Elon Musk Says Retirement Savings ‘Won’t Matter’ in 20 Years—but What If You’re a Homeowner?
Elon Musk is confident there’s no point in saving for the future anymore.
"Don't worry about squirreling money away for retirement in 10 or 20 years. It won’t matter," Musk said on the "Moonshots with Peter Diamandis” podcast earlier in January.
His reasoning? Advances in AI, energy, and robotics will lead to abundance, making individual retirement savings “irrelevant.”
It is a bold claim, to be sure—and if you’re a homeowner, you may wonder whether it actually holds any truth, given the financial challenges that come with owning property, particularly in retirement.
We spoke to some financial experts, and they all agreed you should take Elon’s advice with a grain of salt and absolutely continue to save for your future.
Why experts believe you still need to save
To begin, Robert R. Johnson, professor of finance at the Heider College of Business at Creighton University in Charlottesville, VA, urges homeowners not to change their thinking about retirement because of Musk‘s remarks or the potential for AI advancements.
“There’s usually a significant difference between what is forecasted to happen and what actually happens. After all, 50 years ago, everyone predicted we’d have flying cars by now,” Johnson says.
Sam Meenasian, vice president of sales and marketing operations at USA Business Insurance Services in Burbank, CA, agrees with Johnson and believes that Musk’s comments actually reinforce the importance of retirement planning that much more.
“AI could be a powerful tool, but the past has shown that economic transitions are always uneven, unpredictable, and often to the detriment of the middle-class families caught in the transition, making saving for the future essential,” explains Meenasian.
The value of home equity and savings
Home equity, retirement accounts, and savings are more important today than ever before.
Eric Croak, certified financial planner and president at Croak Capital in Toledo, OH, points out that regardless of what happens, being a homeowner puts you in a better position than not.
“When you’ve built up a lot of equity or paid off your home, you essentially own your biggest expense. That gives you stability, leverage, and cash flow—and that’s not something an algorithm can replicate,” says Croak.

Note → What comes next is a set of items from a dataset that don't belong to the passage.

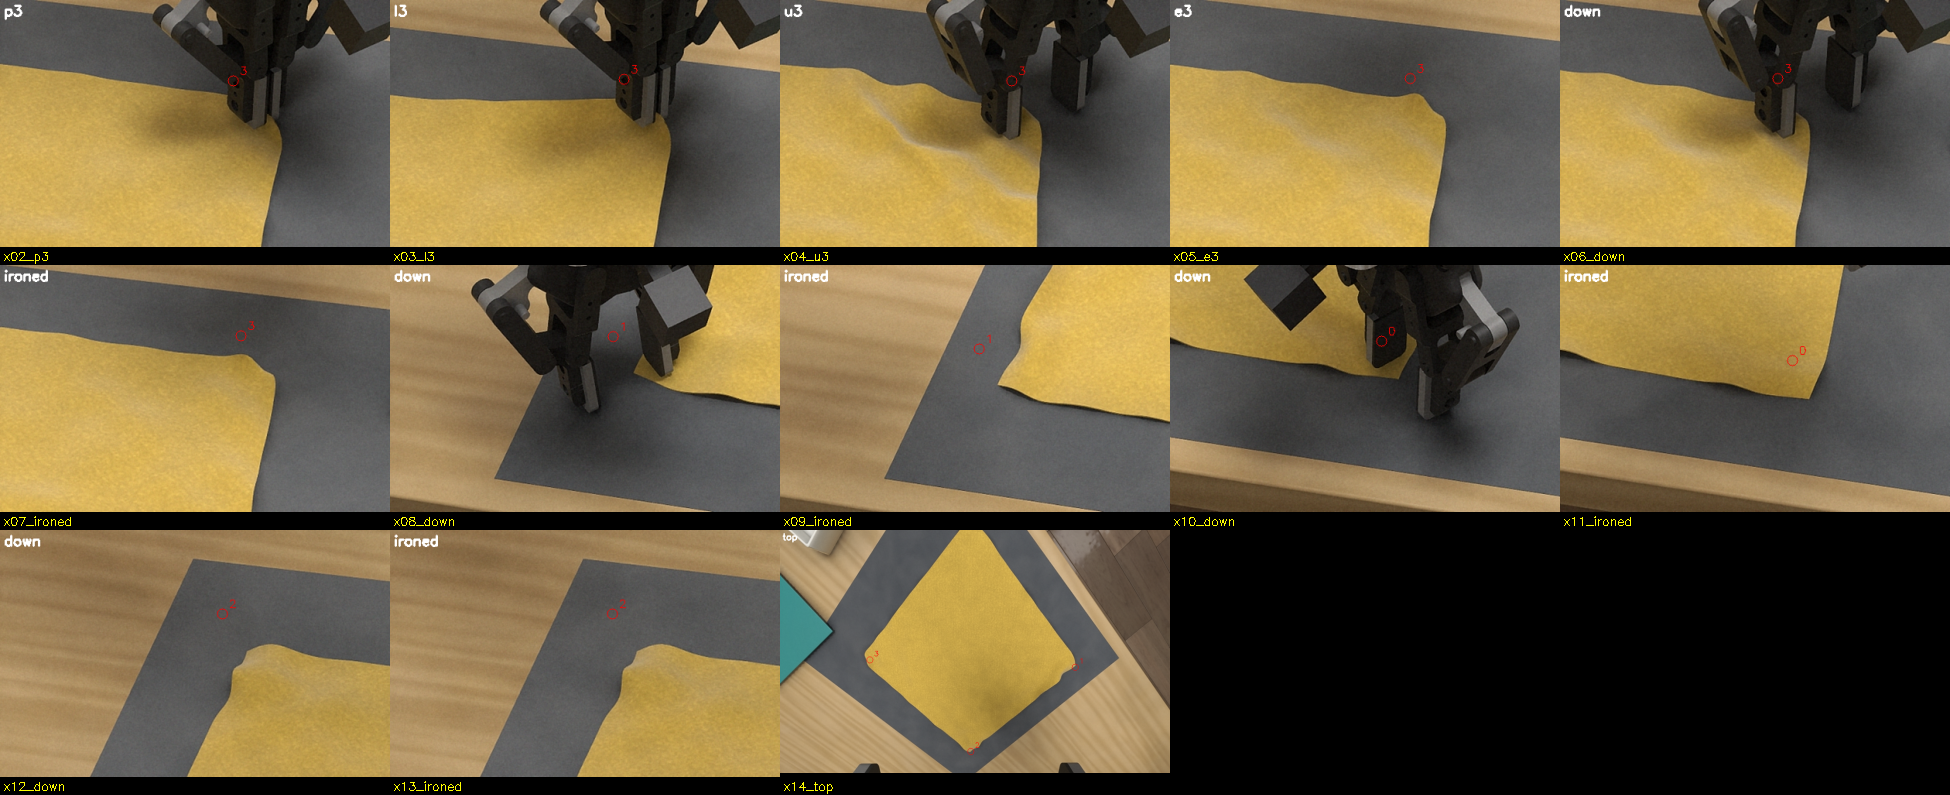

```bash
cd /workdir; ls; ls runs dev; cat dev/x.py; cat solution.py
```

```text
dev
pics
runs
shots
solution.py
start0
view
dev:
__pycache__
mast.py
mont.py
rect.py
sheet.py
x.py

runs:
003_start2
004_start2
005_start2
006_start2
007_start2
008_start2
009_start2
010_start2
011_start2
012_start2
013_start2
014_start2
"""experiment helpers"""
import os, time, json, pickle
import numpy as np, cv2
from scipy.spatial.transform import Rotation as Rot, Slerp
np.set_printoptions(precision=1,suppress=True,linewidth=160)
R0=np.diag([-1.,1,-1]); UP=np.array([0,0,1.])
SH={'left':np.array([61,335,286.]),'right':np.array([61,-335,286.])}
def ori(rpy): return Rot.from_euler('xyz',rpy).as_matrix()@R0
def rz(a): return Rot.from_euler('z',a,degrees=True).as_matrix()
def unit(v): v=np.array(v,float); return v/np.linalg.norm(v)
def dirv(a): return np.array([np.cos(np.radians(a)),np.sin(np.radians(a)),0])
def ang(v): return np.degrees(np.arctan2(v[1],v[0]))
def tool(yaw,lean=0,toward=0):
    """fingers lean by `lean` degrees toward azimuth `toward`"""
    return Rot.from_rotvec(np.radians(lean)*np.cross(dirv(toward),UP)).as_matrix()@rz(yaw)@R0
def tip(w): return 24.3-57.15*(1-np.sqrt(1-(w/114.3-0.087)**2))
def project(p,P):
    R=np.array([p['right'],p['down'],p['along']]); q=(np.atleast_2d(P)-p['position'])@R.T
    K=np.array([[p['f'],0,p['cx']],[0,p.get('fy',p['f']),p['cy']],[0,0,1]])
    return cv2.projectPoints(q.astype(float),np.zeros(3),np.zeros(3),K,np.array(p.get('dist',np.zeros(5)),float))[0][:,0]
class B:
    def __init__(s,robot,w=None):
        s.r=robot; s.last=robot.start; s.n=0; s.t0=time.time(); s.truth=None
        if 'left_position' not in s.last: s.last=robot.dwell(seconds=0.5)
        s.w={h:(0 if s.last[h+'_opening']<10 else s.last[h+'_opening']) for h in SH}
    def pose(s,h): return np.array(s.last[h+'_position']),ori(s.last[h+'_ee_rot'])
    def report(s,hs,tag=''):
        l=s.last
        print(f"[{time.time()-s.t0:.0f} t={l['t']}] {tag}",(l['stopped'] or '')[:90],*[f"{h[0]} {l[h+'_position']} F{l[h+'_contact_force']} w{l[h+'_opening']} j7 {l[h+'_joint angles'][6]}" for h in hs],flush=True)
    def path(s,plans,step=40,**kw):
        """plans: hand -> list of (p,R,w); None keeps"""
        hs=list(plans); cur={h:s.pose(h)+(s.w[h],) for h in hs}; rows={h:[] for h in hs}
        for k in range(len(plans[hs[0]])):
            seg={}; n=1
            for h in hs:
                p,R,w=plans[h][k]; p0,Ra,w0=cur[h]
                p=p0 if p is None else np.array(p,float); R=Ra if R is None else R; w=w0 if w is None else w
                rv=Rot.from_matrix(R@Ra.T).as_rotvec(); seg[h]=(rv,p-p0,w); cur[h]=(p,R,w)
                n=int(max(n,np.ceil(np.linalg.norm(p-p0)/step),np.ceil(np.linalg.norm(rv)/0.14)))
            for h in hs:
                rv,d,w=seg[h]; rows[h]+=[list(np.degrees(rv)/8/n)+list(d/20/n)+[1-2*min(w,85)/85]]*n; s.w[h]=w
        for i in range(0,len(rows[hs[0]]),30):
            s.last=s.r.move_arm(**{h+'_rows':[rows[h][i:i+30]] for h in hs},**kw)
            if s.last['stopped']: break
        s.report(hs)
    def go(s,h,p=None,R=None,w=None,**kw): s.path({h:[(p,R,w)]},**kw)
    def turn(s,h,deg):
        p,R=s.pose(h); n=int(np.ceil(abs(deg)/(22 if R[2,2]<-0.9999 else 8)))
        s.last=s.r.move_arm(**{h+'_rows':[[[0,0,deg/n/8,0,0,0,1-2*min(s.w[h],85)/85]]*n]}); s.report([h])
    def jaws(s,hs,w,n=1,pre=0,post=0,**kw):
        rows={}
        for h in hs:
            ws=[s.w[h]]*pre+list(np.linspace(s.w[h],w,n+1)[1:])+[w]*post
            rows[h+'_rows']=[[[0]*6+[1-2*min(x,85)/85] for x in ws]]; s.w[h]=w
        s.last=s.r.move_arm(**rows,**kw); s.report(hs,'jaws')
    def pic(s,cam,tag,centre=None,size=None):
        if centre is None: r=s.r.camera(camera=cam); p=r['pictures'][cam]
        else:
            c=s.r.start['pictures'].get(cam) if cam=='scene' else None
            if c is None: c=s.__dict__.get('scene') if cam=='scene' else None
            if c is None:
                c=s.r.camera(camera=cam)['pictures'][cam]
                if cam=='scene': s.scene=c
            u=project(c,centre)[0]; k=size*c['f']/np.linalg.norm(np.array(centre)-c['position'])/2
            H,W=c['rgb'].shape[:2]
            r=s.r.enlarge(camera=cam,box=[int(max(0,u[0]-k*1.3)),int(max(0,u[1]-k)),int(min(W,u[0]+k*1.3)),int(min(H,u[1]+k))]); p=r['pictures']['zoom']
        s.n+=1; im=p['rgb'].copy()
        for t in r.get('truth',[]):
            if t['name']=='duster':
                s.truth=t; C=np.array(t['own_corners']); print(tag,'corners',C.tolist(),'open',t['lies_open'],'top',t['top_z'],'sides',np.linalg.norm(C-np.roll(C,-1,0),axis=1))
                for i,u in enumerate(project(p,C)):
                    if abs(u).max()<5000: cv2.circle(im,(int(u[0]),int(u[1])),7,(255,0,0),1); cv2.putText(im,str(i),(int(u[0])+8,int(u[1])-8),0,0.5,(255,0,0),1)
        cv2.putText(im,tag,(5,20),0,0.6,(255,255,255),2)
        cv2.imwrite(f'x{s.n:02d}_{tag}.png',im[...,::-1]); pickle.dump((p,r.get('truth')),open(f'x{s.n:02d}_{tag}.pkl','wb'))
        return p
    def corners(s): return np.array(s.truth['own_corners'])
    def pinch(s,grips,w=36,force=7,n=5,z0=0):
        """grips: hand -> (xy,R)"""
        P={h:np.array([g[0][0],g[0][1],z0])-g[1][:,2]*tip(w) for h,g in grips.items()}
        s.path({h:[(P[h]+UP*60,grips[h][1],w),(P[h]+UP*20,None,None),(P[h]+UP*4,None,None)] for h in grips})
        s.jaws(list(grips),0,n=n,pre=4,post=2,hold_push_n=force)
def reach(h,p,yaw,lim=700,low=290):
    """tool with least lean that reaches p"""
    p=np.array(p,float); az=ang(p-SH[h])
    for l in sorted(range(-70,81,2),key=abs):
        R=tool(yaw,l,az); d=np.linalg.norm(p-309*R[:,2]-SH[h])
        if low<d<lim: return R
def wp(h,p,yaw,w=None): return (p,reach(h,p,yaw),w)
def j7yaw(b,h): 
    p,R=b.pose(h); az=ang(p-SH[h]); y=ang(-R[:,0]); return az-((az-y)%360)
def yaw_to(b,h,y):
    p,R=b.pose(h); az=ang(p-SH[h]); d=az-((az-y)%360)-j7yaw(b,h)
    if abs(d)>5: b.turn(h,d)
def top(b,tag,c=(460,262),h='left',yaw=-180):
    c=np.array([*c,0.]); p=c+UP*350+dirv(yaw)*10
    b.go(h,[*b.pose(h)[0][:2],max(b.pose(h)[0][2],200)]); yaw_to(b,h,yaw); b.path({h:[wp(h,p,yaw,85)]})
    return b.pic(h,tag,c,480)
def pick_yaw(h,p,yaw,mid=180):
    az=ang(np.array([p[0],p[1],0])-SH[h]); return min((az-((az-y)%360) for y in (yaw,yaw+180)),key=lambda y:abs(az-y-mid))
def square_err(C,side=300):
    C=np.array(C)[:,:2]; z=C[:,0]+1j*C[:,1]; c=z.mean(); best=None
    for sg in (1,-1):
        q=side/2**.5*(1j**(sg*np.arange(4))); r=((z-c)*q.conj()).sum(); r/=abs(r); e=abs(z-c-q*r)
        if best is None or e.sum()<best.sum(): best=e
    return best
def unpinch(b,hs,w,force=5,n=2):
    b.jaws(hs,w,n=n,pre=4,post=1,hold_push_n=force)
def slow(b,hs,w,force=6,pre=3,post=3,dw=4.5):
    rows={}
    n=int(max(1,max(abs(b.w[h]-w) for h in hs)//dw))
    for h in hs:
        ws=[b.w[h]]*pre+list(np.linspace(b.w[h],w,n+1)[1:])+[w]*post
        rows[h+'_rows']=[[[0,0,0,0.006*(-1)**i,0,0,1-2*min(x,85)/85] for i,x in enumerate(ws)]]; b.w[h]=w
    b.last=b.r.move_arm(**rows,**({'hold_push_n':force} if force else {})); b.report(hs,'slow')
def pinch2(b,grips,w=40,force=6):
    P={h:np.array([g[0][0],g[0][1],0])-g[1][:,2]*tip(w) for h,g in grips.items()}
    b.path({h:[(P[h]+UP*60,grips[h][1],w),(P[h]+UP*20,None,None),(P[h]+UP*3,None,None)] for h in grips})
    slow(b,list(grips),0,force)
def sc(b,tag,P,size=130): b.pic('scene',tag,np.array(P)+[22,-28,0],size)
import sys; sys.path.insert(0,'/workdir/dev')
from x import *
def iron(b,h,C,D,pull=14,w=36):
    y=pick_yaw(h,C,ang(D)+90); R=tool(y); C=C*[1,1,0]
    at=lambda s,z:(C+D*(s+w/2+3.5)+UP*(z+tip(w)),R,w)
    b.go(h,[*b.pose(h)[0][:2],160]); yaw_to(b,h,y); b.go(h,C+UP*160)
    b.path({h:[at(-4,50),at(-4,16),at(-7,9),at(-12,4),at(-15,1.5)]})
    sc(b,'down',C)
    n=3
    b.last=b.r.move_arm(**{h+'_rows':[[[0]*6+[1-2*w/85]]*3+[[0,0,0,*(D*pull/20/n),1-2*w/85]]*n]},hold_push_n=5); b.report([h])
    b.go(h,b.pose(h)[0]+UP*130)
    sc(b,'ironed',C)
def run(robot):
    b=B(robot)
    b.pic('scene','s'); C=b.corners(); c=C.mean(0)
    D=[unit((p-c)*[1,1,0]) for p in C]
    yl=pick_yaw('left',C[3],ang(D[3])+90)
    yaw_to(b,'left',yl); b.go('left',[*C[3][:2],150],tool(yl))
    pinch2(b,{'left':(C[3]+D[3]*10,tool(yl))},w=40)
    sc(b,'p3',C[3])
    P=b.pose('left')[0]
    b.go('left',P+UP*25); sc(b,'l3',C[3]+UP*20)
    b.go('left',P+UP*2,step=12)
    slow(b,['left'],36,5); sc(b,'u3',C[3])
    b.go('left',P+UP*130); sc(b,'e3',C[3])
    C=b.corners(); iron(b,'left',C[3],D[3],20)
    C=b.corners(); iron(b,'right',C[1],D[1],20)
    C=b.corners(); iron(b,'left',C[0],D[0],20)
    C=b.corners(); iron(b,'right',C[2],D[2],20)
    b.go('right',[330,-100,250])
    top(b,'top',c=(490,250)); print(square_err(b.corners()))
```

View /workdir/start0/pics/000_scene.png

Johnson explains that we’re all personally responsible for our own nest eggs.
“In the era where pensions were the norm, retirement risk was shared across everyone. Some retirees died young, and others had greater longevity,” says Johnson.
That's not the case anymore. Now, most of us have to plan for a longer life and collectively, we need to accumulate more wealth than people did in the world of guaranteed pensions.
“Once one gets to retirement age and hasn’t accumulated enough retirement savings, they only have two options left: continue working or accept a lower standard of living in retirement—and neither of them are good,” explains Johnson.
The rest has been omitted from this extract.